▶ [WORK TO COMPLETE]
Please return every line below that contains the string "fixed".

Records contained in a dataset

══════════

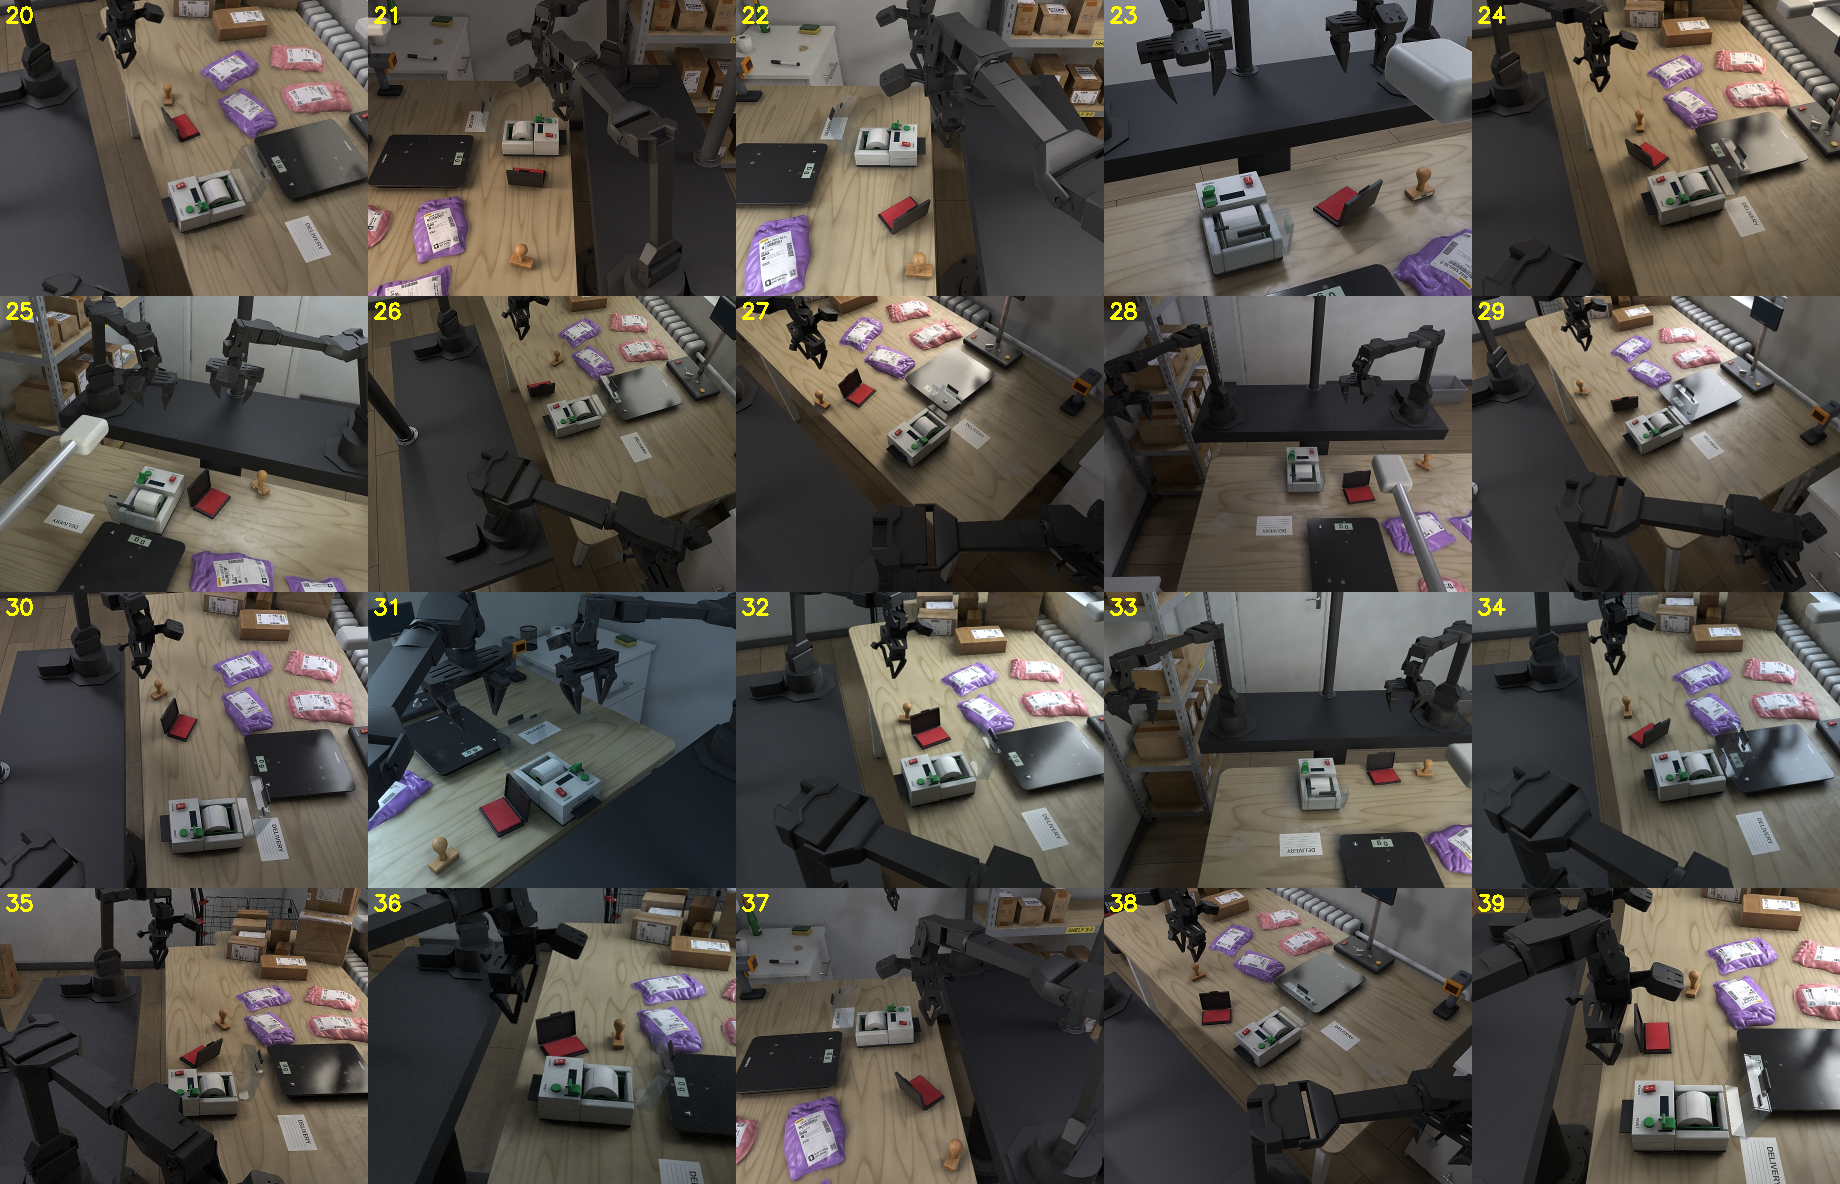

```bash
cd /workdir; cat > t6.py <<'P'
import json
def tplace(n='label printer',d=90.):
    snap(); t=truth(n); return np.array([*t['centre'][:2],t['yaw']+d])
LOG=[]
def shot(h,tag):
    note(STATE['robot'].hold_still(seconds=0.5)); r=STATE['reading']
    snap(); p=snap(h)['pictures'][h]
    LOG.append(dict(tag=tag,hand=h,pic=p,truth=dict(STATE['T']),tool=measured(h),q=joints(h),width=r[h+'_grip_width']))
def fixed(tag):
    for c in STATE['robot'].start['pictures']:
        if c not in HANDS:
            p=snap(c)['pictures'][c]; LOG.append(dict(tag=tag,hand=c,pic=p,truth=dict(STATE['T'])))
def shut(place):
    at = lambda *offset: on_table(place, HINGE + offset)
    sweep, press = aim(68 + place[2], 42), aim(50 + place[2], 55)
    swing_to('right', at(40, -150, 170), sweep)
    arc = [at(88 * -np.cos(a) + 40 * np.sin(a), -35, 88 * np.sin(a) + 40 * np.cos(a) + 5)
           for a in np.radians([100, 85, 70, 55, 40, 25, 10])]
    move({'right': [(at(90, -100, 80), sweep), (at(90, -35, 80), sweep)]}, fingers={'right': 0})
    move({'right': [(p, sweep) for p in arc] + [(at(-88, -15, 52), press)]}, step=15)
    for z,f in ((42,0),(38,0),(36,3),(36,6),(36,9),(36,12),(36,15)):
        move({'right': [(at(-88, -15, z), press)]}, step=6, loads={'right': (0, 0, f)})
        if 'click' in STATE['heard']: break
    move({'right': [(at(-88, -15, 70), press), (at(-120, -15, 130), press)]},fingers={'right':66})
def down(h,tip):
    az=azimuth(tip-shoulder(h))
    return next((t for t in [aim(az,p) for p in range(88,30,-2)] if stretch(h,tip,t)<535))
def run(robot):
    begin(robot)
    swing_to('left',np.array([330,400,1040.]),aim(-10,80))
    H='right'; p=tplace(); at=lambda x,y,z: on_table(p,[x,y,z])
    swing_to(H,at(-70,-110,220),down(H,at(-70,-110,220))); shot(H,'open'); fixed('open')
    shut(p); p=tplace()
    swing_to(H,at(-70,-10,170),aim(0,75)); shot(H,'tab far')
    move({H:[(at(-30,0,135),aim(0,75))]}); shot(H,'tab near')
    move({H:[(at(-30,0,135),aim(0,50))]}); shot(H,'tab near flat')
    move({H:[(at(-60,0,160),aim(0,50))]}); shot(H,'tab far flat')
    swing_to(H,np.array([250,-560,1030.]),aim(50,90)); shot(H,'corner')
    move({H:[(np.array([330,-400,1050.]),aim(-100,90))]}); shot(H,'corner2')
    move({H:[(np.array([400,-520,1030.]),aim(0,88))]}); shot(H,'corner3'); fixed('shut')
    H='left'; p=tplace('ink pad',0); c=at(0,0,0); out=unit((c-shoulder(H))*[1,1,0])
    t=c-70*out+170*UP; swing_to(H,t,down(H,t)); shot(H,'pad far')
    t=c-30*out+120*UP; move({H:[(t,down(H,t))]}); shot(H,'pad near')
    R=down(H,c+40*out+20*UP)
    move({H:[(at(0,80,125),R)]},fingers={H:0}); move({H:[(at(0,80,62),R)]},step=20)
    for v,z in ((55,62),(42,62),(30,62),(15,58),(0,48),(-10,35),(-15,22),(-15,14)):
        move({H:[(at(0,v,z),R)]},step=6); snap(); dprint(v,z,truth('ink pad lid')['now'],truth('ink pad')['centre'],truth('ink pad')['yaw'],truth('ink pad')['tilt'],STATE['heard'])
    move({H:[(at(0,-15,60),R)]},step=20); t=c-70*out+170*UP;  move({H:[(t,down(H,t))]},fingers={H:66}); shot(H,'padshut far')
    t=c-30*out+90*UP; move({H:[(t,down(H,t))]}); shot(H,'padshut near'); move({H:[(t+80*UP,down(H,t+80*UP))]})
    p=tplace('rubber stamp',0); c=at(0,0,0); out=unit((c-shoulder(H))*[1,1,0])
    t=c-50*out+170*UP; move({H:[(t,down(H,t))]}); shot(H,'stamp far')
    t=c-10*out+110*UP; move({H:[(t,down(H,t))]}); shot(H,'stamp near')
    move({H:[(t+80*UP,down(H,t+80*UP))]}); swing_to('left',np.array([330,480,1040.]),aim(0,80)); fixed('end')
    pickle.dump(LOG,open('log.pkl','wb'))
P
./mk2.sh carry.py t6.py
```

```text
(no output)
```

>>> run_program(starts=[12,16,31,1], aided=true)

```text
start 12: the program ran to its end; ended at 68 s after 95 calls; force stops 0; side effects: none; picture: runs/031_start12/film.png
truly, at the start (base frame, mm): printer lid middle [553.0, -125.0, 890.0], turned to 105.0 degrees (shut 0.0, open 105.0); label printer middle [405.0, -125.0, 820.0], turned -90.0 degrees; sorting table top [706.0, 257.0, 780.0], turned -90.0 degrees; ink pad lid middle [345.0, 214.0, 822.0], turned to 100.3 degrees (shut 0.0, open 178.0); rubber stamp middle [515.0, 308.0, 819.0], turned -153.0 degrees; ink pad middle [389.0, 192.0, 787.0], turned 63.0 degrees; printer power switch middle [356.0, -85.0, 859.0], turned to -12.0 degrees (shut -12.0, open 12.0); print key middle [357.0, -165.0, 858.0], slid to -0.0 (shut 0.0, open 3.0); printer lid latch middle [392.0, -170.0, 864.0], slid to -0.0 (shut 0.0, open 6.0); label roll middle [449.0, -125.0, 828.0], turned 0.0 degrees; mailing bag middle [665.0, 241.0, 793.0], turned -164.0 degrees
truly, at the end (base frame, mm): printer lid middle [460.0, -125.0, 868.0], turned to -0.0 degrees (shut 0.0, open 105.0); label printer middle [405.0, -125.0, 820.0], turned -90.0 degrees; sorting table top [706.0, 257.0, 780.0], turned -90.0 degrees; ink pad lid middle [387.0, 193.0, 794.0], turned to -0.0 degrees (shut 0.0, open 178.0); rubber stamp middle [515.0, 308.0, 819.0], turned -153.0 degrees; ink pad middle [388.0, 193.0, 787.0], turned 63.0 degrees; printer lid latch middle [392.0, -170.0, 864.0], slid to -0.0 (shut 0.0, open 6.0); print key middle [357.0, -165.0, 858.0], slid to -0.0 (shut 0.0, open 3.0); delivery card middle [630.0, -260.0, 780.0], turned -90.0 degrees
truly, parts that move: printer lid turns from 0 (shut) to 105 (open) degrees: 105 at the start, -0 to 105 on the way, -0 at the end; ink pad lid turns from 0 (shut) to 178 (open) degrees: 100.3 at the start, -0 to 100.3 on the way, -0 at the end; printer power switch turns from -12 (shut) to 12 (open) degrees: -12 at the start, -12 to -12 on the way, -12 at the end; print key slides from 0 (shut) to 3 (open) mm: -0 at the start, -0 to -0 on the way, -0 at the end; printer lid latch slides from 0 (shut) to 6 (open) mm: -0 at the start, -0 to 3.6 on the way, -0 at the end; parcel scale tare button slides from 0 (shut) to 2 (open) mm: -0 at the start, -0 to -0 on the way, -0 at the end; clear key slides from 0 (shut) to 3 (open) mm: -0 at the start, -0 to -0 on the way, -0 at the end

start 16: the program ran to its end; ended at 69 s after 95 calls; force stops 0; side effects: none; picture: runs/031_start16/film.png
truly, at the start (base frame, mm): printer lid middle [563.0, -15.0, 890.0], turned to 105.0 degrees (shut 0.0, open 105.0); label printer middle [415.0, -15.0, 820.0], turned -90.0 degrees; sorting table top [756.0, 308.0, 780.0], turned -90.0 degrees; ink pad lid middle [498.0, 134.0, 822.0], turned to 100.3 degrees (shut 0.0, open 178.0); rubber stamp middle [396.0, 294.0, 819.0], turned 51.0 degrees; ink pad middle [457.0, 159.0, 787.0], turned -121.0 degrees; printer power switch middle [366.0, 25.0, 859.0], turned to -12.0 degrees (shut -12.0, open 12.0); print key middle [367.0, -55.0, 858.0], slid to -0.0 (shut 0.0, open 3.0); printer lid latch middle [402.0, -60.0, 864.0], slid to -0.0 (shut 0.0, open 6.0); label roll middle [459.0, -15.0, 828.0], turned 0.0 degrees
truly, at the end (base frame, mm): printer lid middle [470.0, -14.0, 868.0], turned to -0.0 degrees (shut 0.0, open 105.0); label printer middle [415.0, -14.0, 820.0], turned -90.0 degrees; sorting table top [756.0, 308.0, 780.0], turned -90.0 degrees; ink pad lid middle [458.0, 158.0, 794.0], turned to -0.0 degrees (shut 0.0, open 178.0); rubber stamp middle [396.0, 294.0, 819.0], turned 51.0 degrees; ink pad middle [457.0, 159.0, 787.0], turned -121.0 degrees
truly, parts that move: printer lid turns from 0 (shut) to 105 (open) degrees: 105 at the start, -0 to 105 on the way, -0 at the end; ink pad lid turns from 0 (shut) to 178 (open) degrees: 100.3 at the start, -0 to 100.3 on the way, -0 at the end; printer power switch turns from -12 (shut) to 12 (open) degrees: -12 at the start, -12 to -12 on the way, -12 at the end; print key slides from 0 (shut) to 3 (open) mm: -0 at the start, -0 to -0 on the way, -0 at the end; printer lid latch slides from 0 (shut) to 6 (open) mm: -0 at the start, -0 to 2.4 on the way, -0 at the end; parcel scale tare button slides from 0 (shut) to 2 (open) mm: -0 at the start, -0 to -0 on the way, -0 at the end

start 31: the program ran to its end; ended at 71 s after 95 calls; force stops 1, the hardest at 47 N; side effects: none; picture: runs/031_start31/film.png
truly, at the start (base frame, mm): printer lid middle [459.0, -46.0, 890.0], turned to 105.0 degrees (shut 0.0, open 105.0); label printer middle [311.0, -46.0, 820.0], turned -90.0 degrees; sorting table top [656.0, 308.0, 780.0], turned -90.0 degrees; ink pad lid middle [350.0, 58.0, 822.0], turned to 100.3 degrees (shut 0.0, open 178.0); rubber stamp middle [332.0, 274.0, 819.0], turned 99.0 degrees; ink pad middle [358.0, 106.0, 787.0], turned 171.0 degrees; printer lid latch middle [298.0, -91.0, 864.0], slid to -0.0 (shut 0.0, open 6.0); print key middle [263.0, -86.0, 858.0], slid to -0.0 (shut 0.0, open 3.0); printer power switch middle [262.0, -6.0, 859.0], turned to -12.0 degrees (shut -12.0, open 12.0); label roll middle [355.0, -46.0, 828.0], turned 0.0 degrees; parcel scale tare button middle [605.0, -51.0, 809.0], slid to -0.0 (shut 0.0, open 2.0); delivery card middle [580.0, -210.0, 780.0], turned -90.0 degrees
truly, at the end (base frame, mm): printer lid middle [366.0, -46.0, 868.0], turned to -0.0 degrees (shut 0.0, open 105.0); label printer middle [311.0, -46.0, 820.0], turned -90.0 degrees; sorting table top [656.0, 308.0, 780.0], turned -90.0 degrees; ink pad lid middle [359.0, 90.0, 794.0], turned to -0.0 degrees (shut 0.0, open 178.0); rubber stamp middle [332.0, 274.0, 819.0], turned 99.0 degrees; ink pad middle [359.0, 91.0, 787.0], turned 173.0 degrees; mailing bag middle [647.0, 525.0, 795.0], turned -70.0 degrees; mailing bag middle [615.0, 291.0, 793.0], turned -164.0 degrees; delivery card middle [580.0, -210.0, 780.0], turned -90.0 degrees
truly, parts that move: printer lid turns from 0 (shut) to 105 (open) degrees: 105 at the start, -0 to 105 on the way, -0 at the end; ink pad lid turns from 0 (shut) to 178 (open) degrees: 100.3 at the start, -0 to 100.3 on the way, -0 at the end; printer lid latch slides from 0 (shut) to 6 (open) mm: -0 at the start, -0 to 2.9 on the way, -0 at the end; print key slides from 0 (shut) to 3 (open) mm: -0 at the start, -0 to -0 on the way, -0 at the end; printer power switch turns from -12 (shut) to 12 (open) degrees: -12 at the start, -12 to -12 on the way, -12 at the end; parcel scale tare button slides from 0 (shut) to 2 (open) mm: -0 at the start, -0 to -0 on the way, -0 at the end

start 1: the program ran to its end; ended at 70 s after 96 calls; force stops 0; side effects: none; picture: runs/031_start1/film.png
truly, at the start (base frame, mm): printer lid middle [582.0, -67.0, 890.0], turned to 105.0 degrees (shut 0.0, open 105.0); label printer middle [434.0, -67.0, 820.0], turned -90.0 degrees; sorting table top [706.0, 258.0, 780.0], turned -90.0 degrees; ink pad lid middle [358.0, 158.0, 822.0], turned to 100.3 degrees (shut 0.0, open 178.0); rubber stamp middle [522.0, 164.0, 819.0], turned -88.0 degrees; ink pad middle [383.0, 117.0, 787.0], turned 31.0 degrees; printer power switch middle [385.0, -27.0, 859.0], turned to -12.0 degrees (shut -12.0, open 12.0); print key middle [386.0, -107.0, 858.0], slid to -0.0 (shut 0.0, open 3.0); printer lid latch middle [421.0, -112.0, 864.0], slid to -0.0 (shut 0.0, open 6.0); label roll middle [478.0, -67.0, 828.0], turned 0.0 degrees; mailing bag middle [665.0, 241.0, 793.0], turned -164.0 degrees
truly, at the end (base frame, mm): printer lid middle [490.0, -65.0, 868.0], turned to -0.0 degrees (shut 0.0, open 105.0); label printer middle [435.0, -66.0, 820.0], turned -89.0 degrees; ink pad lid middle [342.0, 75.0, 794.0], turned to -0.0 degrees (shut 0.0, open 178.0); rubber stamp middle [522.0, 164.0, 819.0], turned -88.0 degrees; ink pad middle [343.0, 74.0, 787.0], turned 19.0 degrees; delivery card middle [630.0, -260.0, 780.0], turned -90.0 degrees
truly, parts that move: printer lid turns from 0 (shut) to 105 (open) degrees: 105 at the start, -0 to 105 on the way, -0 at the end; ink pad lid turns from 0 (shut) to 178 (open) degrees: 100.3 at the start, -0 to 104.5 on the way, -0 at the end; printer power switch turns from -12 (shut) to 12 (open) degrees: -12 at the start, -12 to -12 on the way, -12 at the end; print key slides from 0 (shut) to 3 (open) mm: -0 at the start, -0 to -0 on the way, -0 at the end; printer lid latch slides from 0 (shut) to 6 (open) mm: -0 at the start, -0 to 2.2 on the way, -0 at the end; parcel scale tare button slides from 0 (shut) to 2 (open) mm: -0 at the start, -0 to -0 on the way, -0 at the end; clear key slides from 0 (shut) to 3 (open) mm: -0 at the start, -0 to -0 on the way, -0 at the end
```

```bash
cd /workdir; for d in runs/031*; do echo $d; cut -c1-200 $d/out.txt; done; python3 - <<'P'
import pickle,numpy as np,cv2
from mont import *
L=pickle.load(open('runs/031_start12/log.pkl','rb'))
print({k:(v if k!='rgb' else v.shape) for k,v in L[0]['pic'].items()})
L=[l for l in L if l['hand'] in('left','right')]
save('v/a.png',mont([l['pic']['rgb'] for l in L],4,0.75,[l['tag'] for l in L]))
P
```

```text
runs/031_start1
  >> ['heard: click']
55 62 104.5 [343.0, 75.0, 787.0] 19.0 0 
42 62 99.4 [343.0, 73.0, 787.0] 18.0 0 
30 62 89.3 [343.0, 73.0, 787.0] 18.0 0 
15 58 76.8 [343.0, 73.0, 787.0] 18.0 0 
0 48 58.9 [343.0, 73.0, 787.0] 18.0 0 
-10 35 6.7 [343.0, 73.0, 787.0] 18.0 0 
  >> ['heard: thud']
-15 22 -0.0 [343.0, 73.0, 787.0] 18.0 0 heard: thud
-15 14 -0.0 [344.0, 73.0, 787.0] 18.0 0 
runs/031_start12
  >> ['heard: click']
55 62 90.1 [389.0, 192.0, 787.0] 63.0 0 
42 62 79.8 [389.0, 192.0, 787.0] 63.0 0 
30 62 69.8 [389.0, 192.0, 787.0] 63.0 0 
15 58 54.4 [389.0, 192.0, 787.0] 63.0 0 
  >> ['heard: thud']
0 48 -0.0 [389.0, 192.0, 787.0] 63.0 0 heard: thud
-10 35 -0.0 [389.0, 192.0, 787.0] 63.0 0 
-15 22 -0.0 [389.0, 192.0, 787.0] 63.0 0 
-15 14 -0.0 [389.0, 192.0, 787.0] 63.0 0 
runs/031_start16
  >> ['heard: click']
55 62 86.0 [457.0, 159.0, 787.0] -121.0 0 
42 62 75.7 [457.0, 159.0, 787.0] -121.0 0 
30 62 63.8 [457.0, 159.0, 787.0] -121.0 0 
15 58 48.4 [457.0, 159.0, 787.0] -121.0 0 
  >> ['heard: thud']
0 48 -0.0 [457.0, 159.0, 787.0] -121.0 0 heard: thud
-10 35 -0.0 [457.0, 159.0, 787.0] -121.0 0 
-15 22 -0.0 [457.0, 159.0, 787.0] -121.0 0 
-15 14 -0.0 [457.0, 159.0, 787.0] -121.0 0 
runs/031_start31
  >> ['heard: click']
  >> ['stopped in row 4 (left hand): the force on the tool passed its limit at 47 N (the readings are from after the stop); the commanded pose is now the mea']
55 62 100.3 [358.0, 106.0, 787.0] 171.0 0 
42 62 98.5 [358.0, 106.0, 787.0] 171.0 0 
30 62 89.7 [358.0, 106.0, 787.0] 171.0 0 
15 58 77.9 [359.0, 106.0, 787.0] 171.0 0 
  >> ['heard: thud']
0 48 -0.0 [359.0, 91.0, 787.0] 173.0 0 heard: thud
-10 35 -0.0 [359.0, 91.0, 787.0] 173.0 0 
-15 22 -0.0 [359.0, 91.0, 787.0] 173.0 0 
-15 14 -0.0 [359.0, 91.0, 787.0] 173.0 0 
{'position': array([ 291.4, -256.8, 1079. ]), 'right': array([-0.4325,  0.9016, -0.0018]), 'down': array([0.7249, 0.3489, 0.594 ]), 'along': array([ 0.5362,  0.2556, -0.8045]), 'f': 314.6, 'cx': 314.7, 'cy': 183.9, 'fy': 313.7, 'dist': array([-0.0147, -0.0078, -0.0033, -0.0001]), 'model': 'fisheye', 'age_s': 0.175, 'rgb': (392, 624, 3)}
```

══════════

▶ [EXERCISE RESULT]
def fixed(tag):
    swing_to(H,at(-70,-110,220),down(H,at(-70,-110,220))); shot(H,'open'); fixed('open')
    move({H:[(np.array([400,-520,1030.]),aim(0,88))]}); shot(H,'corner3'); fixed('shut')
    move({H:[(t+80*UP,down(H,t+80*UP))]}); swing_to('left',np.array([330,480,1040.]),aim(0,80)); fixed('end')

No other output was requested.